The time you spend getting these ducks in a row can see you win at lower rates.
Remember, it’s not just the mortgage rate
Be sure to factor in all of your upcoming home ownership costs when determining how much mortgage you can afford. So focus on Betty. This is your sprincipal (pays the amount you borrowed), Interest (borrowing rate), (real estate) THubs and (homeowners) INorns. Our Mortgage Calculator can help with that.
Depending on the type of mortgage and the size of the down payment, you may have to pay mortgage insurance as well. This can easily go up to three figures each month.
But there are other potential costs. So you will have to pay your Homeowners Association dues if you choose to live somewhere with the HOA. And wherever you are, you should expect repair and maintenance costs. There is no owner to call when things go wrong!
Finally, you’ll find it hard to forget about closing costs. You can see those reflected in the annual percentage rate (APR) that lenders will quote you. Because that effectively spreads it over the life of your loan, making that higher than your direct mortgage rate.

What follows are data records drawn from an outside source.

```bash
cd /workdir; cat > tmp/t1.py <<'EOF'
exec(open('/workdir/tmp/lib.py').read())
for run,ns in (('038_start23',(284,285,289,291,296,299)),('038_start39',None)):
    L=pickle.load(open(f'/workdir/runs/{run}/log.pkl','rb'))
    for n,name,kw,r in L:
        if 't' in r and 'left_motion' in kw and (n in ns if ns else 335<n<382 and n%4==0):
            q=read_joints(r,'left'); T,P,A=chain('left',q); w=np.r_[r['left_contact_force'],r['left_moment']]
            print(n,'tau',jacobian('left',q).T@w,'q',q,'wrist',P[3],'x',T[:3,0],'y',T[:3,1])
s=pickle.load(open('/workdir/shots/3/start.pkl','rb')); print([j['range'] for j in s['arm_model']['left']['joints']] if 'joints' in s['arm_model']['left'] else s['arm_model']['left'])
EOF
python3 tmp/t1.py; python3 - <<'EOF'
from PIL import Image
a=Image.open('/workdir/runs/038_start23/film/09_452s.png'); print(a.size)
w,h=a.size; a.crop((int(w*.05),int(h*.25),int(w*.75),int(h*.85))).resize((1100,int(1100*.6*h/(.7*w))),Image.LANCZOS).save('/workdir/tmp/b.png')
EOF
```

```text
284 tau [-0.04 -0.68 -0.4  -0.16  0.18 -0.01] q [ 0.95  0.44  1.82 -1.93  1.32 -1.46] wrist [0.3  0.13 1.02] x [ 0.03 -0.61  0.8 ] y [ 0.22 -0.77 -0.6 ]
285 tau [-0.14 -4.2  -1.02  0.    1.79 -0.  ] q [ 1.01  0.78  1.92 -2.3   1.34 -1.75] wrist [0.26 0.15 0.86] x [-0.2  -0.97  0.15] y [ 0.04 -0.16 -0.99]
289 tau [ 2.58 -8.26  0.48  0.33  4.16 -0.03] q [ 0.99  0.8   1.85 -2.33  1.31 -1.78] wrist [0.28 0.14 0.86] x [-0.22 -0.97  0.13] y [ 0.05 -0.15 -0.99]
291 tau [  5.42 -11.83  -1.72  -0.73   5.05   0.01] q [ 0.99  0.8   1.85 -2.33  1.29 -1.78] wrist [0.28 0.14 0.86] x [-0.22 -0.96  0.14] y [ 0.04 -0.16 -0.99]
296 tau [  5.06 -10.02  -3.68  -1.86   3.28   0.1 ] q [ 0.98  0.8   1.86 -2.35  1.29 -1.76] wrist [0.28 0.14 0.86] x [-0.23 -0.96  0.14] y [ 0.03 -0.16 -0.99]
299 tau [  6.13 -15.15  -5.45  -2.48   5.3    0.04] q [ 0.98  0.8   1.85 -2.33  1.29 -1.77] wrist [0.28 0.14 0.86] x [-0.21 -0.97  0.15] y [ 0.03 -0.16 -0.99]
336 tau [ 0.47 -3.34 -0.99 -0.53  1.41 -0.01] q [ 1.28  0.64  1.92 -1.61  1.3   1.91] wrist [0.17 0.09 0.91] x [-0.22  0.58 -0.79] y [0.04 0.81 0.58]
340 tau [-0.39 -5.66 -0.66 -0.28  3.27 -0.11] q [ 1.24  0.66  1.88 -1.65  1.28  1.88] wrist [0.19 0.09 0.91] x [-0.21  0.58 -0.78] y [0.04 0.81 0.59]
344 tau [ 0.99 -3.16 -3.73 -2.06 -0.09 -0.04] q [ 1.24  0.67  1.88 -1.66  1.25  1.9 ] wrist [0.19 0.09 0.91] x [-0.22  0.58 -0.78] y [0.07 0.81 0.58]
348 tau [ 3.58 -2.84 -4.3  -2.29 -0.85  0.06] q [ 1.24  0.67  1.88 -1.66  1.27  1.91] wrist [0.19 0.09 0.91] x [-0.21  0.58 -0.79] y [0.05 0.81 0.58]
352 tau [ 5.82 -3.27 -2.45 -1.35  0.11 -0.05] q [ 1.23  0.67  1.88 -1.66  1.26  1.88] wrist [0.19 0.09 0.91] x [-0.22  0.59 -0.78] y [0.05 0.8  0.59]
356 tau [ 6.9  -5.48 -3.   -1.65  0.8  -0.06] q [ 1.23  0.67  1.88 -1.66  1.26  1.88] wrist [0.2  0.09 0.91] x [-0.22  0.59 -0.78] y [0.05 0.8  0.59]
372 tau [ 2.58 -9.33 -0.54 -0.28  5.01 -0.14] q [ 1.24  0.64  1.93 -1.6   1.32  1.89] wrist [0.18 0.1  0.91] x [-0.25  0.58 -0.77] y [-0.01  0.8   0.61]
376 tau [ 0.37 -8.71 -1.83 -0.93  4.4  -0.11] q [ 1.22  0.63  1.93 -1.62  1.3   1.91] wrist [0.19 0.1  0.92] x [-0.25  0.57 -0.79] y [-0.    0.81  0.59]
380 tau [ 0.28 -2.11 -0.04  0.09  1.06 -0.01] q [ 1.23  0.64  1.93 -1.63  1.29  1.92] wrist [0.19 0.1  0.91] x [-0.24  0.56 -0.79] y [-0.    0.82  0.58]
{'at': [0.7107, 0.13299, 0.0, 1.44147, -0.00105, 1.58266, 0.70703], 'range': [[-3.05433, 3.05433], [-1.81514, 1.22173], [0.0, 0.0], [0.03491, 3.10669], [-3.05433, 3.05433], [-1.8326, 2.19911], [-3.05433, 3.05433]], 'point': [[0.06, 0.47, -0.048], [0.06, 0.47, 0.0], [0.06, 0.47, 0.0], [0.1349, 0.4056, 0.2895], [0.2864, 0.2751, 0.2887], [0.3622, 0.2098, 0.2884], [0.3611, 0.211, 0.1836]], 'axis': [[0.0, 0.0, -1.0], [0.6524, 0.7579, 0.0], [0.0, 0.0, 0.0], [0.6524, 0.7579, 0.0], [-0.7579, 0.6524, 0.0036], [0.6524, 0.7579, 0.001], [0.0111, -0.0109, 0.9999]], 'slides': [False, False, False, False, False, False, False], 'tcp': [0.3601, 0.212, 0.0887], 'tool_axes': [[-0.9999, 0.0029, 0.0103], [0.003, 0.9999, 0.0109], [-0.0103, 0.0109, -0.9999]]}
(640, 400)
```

But you may be able to get help with these costs And Down payment, especially if you are a first time buyer. Read:
State Down Payment Assistance Programs for 2021
Mortgage Rate Methodology
Mortgage reports receive rates based on specific criteria from multiple lending partners every day. We came up with the average APR and APR for each loan type to display in our chart. Since we categorize a range of prices, it gives you a better idea of what you might find in the market. Moreover, we make average rates for the same types of loans. For example, FHA fixed with fixed FHA. The result is a good snapshot of daily rates and how they change over time.